LCI Live Q&A Recap with Pete Wargent - June 2025


Our latest LCI Live Q&A was a packed and highly engaging session. We took subscriber questions ranging from stock market timing to industrial real estate and the mechanics of the 18-year land cycle. Thanks to all of those that attended.


Below is a recap of the key highlights, cycle analysis, and market predictions. If you missed it, I strongly encourage you to watch the full discussion!


New Zealand Property & the 18-Year Land Cycle…?
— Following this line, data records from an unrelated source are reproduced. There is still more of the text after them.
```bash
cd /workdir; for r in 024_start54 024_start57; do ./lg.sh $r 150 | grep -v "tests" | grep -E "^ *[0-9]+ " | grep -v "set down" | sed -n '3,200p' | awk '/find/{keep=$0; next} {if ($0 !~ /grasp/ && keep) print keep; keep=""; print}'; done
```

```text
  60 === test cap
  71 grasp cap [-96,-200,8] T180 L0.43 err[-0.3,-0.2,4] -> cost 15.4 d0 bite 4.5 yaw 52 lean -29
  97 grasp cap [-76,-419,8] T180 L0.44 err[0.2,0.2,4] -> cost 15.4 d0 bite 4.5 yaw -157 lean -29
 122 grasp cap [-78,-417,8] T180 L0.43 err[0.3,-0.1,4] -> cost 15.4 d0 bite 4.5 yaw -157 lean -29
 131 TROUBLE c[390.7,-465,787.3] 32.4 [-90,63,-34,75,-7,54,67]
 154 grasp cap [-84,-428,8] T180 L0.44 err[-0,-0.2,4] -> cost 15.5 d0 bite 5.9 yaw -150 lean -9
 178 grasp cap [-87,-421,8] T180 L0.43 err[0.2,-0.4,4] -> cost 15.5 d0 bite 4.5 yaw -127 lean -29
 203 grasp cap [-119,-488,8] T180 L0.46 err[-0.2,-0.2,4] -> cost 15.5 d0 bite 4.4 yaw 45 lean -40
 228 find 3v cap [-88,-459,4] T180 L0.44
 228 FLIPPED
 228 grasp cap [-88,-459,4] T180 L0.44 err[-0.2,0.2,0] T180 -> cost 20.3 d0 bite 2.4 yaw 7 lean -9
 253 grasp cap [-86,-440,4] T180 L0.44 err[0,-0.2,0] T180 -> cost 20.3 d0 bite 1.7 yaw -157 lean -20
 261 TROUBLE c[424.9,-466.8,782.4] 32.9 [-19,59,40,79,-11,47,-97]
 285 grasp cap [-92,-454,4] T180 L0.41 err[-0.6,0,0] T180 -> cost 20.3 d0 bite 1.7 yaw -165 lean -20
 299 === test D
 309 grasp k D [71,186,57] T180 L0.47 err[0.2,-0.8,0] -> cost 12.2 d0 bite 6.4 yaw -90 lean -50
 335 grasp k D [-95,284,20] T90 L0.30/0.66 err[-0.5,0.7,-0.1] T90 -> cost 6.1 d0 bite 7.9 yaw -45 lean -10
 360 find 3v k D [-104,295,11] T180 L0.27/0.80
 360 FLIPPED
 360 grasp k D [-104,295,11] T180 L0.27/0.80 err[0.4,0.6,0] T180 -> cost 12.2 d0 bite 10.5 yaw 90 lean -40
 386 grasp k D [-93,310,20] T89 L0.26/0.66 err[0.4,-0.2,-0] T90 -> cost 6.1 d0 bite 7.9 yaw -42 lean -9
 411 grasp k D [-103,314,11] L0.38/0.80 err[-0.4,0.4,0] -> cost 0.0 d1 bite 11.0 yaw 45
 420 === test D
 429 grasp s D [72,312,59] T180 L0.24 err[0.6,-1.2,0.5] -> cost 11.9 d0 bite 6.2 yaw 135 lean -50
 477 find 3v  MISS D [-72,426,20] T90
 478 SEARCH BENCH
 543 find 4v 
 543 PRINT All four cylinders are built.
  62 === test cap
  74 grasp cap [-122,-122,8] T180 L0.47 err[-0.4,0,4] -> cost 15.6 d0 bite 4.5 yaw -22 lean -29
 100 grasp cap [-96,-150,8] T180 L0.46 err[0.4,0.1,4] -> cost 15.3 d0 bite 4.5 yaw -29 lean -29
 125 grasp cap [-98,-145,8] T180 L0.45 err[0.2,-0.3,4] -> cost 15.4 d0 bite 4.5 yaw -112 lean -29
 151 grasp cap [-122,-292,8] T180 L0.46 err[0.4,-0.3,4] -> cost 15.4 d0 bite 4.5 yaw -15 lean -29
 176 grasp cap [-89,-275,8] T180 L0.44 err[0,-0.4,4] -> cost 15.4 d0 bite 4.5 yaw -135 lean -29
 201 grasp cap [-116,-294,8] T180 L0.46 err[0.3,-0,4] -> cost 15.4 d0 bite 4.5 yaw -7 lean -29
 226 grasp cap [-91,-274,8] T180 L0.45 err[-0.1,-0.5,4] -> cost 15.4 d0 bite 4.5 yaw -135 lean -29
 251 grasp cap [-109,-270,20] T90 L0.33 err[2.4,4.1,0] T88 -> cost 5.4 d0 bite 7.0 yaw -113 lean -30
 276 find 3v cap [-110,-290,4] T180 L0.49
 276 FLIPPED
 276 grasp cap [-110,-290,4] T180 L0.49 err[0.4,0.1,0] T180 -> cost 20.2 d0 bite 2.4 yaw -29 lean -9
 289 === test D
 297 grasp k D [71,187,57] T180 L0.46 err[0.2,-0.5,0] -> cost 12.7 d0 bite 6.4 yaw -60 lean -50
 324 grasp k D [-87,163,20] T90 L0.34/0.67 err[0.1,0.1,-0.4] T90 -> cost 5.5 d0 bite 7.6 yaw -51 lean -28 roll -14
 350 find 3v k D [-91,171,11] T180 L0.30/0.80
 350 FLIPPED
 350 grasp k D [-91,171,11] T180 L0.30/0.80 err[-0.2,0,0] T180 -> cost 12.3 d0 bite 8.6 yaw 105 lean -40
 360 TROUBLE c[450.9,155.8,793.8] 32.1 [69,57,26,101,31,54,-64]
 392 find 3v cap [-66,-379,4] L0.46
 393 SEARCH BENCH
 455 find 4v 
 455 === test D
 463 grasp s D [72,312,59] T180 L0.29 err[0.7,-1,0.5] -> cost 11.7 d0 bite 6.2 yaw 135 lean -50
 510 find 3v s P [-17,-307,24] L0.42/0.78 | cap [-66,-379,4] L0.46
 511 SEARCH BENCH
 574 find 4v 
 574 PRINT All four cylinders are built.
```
One of the first questions tackled the viability of investing in New Zealand. Pete noted that while housing prices remain off their highs (down around 25%), variable mortgage rates are already easing, and the timing might not be so bad. I a few insights about island nations like New Zealand and the land cycle – how do they correlate? Significantly, they don’t always align cleanly with the land cycle due to fluctuating policies and population movements. Cities like Auckland are more likely to show cycle adherence, but investors must assess local fundamentals like sustained homebuyer demand. (Read more about NZ’s land cycle here - Does NZ have an 18-year Land Cycle )


Australia's Affordability Puzzle?


Despite steep mortgage repayments and high debt-to-income ratios, housing prices are rising again. Why? Pete explained how Australian borrowers tend to maintain mortgage repayment levels even as interest rates fall, building up buffers. I elaborated on how credit and taxation policy changes fuel land price growth and the lessons we can take from the 1920s land cycle. We discussed the Stage 3 tax cuts, their impact, and current tweaks in lending policies. As I often remind readers, land always takes the gains: for every economic tweak, the benefit lands in land values.

 

Brisbane and Beyond: Navigating a Slower Market..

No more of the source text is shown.